Evaluation of Oral Ginger Efficacy against Postoperative Nausea and Vomiting: A Randomized, Double - Blinded Clinical Trial.

Akram Sadat Montazeri, Azam Hamidzadeh, Mehdi Raei, Malihe Mohammadiun, Azam Sadat Montazeri, Reza Mirshahi, Hosein Rohani
Author Information
  1. Akram Sadat Montazeri: Center for Health-Related Social and Behavioral Sciences Research, Shahroud University of Medical Sciences, Shahroud, IR Iran.
  2. Azam Hamidzadeh: School of Nursing & Midwifery, Shahroud University of Medical Sciences, Shahroud, IR Iran.
  3. Mehdi Raei: Clinical Research Development Center, Qom University of Medical Sciences, Qom, IR Iran.
  4. Malihe Mohammadiun: School of Civil and Architectural Engineering, Shahrood University of Technology, Shahrood, IR Iran.
  5. Azam Sadat Montazeri: School of Pharmacy, Tehran University of Medical Sciences, Tehran, IR Iran.
  6. Reza Mirshahi: School of Medicine, Tehran University of Medical Sciences, Tehran, IR Iran.
  7. Hosein Rohani: School of Health, Isfahan University of Medical Sciences, Isfahan, IR Iran.

Abstract

BACKGROUND: Postoperative nausea and vomiting is one of the most common side effects associated with surgical procedures.
OBJECTIVES: The aim of this study was to determine the effect of ginger on intensity of nausea and vomiting after surgical procedures.
PATIENTS AND METHODS: This study was a randomized, double blinded, clinical trial. 160 eligible patients were randomly assigned into experimental or placebo groups. The experimental group received 4 capsules containing 250 mg ginger and placebo group received 4 placebo capsules 1 hour before surgery. The severity of nausea and vomiting was measured at 2, 4, 6 hours post operation using visual analogue scale and a structured questionnaire.
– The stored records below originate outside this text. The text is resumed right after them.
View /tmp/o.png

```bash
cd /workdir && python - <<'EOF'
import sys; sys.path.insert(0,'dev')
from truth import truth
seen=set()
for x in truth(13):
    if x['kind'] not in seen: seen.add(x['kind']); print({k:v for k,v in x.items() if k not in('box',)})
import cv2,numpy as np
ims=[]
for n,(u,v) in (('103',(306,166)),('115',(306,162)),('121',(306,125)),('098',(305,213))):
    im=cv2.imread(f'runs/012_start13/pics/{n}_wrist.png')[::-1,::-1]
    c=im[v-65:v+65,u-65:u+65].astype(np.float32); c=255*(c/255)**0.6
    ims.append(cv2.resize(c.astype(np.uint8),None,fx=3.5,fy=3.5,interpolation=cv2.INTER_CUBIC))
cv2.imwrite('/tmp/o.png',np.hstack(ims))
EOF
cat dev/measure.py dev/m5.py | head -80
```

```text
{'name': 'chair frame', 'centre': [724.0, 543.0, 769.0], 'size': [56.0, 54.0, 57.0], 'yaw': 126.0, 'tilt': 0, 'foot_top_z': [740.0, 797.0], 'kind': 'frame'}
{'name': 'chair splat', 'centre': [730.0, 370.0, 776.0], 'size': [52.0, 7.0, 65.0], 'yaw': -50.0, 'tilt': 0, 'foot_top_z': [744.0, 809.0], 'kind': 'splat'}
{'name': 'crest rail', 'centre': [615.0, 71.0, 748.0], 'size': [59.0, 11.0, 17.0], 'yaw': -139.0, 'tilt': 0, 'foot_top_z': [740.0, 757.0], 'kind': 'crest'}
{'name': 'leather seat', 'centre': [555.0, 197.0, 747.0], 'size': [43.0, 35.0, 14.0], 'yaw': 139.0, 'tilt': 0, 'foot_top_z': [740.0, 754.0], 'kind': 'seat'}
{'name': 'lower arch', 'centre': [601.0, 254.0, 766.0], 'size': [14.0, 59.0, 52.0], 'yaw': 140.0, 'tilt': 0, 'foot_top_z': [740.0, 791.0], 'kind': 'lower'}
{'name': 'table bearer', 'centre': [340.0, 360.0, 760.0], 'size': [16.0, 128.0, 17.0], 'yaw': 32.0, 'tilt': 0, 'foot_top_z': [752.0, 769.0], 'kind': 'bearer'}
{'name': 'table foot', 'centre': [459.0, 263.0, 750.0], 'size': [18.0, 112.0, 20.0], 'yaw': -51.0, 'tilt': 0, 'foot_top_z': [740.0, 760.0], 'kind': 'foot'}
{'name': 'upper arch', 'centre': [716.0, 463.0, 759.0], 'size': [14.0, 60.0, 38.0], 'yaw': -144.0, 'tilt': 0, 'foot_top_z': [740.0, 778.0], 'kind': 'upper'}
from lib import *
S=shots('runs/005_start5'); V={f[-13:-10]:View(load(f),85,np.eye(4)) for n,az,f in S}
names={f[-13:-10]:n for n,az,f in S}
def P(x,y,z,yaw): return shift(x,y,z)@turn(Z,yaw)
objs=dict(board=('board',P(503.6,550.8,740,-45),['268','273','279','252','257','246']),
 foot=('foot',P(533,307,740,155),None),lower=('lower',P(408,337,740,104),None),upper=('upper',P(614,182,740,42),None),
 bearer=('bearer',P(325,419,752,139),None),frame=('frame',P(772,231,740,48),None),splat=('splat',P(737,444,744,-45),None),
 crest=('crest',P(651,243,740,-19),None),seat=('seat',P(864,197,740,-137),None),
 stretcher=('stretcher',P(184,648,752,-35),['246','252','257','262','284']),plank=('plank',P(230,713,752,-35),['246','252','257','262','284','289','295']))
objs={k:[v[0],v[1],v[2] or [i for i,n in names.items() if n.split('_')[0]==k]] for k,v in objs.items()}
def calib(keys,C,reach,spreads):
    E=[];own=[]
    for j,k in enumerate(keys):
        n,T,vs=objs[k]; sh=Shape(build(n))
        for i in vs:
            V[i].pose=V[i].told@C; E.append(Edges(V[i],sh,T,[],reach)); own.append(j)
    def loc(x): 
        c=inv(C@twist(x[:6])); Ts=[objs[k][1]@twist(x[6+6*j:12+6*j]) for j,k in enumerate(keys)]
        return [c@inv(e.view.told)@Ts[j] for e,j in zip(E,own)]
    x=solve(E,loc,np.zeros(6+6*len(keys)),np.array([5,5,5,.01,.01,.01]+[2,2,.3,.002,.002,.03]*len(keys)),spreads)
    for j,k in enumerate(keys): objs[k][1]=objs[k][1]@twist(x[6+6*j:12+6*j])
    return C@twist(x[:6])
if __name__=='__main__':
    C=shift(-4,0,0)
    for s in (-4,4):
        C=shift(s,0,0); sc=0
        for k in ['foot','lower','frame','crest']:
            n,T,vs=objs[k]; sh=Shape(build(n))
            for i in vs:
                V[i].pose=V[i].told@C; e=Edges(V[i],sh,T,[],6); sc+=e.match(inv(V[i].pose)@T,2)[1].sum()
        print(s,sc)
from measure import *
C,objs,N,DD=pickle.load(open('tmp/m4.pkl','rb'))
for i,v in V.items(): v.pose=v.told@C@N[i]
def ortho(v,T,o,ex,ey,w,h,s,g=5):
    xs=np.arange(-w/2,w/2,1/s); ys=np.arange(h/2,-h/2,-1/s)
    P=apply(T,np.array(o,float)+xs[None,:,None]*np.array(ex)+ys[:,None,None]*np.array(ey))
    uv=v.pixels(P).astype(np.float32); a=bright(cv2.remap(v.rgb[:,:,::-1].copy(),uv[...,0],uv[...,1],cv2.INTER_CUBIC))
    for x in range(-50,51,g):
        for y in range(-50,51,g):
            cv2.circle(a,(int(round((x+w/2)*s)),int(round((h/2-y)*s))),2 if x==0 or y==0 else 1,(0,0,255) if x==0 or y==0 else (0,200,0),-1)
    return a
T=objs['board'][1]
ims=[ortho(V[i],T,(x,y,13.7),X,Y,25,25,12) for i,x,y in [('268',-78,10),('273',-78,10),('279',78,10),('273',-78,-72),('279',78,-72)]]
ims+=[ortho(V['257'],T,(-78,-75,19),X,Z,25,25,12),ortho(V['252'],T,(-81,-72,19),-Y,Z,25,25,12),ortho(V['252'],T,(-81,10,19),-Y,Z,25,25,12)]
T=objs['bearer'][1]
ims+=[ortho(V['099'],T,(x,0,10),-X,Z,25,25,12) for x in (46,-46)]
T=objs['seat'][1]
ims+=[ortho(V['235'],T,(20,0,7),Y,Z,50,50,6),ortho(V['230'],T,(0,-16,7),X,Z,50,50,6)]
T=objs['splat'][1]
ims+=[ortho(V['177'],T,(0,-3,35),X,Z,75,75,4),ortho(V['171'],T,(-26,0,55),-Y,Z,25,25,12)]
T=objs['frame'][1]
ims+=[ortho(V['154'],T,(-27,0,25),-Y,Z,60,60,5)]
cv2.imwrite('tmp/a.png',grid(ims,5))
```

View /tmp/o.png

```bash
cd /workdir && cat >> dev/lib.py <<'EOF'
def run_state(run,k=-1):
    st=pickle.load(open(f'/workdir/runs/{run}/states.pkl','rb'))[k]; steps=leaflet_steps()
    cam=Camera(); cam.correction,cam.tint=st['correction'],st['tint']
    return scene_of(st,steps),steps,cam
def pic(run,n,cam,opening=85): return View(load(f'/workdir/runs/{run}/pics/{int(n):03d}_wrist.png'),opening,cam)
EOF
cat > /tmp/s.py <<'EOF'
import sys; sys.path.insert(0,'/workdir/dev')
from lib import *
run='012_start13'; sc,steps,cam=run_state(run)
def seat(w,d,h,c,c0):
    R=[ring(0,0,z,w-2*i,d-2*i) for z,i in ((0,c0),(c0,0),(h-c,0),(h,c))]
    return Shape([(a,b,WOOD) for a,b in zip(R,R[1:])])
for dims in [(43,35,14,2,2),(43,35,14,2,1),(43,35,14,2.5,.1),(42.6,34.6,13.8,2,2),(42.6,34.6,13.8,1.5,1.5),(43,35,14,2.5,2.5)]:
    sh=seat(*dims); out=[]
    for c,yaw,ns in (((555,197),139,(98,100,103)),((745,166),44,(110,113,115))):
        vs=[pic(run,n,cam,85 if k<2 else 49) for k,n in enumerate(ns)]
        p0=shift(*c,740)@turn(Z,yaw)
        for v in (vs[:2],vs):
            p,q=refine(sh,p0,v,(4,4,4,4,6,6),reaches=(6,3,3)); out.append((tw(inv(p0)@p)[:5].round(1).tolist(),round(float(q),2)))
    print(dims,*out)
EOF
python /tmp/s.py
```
The data were analyzed by independent t - test, Mann-Whitney U test, chi -square and GEE using SPSS 16 and STATA version 11.
RESULTS: Mean nausea score at 2 hours post operation was significantly lower in the experimental group (P= 0.04). Mean nausea score at 4 and 6 hours post operation was lower in the experimental group; however, there was no significant difference between the groups at any time post operation. The frequencies of nausea in the experimental group at 2 and 6 hours post operation were lower than that in the placebo group, however, at 2 hours post operation, it was borderline significant (P = 0.05) There was no significant differences between two group in the intensity of vomiting at any time.
CONCLUSIONS: Use of ginger was effective at decreasing postoperative nausea. Ginger could be used as a safe antiemetic drug at post operation.